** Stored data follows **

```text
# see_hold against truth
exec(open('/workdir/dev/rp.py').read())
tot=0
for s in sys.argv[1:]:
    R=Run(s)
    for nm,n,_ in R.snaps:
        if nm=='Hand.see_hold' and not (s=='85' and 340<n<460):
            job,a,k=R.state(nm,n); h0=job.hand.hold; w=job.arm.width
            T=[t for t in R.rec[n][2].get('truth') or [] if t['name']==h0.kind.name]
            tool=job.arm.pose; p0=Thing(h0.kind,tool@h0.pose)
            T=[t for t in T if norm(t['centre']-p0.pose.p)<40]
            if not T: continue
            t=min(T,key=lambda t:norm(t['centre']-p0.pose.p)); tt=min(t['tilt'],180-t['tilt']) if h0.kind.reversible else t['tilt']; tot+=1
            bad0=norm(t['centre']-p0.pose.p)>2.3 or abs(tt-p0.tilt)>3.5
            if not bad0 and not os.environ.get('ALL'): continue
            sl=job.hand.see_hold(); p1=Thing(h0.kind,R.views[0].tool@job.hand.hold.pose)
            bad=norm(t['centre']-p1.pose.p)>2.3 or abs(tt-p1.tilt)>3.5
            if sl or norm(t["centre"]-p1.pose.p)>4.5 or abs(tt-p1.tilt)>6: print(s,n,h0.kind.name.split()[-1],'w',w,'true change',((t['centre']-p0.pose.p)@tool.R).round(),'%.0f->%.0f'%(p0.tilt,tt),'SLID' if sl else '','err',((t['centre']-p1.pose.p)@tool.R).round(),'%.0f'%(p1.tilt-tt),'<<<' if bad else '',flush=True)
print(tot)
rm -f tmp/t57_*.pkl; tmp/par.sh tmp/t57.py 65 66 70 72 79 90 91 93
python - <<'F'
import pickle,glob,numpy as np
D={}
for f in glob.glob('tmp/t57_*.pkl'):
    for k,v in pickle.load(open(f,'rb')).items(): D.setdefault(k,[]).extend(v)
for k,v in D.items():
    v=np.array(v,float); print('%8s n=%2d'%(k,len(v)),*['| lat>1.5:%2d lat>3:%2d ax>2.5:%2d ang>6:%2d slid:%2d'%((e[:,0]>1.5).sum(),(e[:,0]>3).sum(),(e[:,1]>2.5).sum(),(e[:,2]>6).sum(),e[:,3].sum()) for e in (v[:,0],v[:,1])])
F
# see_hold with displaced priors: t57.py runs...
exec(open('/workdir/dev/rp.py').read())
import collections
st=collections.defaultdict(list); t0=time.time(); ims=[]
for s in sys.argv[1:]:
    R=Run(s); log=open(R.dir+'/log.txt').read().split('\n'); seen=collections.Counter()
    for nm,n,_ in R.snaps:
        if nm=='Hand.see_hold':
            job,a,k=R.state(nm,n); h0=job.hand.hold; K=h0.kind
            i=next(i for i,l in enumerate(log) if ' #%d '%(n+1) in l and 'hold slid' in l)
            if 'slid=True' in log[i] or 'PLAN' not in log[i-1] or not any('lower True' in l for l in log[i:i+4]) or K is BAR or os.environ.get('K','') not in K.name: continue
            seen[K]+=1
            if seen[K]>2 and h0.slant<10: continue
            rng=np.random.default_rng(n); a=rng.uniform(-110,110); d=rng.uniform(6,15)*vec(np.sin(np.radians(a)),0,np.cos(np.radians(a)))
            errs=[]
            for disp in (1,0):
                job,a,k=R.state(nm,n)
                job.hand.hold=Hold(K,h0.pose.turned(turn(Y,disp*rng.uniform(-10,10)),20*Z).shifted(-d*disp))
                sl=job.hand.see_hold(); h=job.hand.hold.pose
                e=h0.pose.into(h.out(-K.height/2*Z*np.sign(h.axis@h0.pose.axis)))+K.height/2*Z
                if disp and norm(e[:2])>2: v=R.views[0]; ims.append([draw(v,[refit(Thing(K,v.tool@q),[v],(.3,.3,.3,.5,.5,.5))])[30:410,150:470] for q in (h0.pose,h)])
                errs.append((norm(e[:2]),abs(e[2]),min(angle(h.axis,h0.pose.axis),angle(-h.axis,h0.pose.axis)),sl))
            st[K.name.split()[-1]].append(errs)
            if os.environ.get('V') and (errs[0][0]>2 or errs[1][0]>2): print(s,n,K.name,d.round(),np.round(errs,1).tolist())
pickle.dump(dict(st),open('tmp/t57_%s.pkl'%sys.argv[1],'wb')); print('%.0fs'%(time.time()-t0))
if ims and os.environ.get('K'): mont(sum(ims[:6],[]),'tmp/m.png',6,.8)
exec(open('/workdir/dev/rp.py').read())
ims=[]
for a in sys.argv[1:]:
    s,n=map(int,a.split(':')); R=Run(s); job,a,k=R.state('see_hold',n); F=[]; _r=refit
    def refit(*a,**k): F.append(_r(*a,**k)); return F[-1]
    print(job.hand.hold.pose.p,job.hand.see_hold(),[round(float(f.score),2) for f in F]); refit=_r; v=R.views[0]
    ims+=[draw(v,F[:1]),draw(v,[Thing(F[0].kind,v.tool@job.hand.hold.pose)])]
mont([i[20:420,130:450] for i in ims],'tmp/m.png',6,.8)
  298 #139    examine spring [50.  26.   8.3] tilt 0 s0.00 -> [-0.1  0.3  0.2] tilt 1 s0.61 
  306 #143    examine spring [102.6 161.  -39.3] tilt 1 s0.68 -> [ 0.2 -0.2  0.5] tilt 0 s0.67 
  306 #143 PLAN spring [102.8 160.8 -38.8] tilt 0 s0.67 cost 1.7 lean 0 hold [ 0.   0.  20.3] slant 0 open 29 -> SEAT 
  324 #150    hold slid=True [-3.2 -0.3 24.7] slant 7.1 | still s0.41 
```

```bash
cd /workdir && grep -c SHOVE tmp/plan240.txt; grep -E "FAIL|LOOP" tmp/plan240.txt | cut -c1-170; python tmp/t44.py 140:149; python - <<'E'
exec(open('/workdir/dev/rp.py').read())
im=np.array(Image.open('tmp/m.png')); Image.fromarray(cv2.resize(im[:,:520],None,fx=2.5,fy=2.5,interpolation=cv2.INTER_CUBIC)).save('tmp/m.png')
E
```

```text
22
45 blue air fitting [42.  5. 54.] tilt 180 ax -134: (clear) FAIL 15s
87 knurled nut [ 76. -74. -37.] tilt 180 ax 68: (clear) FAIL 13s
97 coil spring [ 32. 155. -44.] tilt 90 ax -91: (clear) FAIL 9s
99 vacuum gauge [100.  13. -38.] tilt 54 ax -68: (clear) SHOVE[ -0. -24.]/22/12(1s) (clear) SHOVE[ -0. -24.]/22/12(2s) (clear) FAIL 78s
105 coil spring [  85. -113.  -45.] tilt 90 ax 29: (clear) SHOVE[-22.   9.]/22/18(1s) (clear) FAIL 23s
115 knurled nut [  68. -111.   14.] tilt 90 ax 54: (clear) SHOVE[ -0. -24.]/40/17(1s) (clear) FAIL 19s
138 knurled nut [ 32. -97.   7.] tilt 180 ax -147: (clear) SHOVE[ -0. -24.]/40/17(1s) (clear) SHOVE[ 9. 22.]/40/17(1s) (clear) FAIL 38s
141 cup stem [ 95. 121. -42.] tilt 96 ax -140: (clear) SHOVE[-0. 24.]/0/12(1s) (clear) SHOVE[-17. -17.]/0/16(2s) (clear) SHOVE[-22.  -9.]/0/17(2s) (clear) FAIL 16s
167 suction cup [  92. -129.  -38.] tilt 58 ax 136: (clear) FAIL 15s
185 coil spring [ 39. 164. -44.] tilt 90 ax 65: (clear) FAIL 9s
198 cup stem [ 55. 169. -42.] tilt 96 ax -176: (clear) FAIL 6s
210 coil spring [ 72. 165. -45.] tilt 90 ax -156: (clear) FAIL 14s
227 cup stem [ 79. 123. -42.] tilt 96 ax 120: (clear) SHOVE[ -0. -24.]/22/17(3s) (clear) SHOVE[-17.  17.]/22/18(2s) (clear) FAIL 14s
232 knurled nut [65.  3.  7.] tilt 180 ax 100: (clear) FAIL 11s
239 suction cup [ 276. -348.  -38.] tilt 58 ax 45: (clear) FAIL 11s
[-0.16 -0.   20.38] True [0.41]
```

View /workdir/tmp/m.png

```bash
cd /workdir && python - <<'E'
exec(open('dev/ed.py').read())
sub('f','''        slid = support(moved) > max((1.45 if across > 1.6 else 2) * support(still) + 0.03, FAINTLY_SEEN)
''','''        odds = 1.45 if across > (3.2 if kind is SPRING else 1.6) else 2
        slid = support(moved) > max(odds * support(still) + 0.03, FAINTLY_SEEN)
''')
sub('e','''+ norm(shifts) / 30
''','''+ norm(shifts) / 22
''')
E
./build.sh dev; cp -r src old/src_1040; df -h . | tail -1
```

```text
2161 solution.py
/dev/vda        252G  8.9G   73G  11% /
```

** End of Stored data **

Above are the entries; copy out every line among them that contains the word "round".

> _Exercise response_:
            if sl or norm(t["centre"]-p1.pose.p)>4.5 or abs(tt-p1.tilt)>6: print(s,n,h0.kind.name.split()[-1],'w',w,'true change',((t['centre']-p0.pose.p)@tool.R).round(),'%.0f->%.0f'%(p0.tilt,tt),'SLID' if sl else '','err',((t['centre']-p1.pose.p)@tool.R).round(),'%.0f'%(p1.tilt-tt),'<<<' if bad else '',flush=True)
            if os.environ.get('V') and (errs[0][0]>2 or errs[1][0]>2): print(s,n,K.name,d.round(),np.round(errs,1).tolist())
    print(job.hand.hold.pose.p,job.hand.see_hold(),[round(float(f.score),2) for f in F]); refit=_r; v=R.views[0]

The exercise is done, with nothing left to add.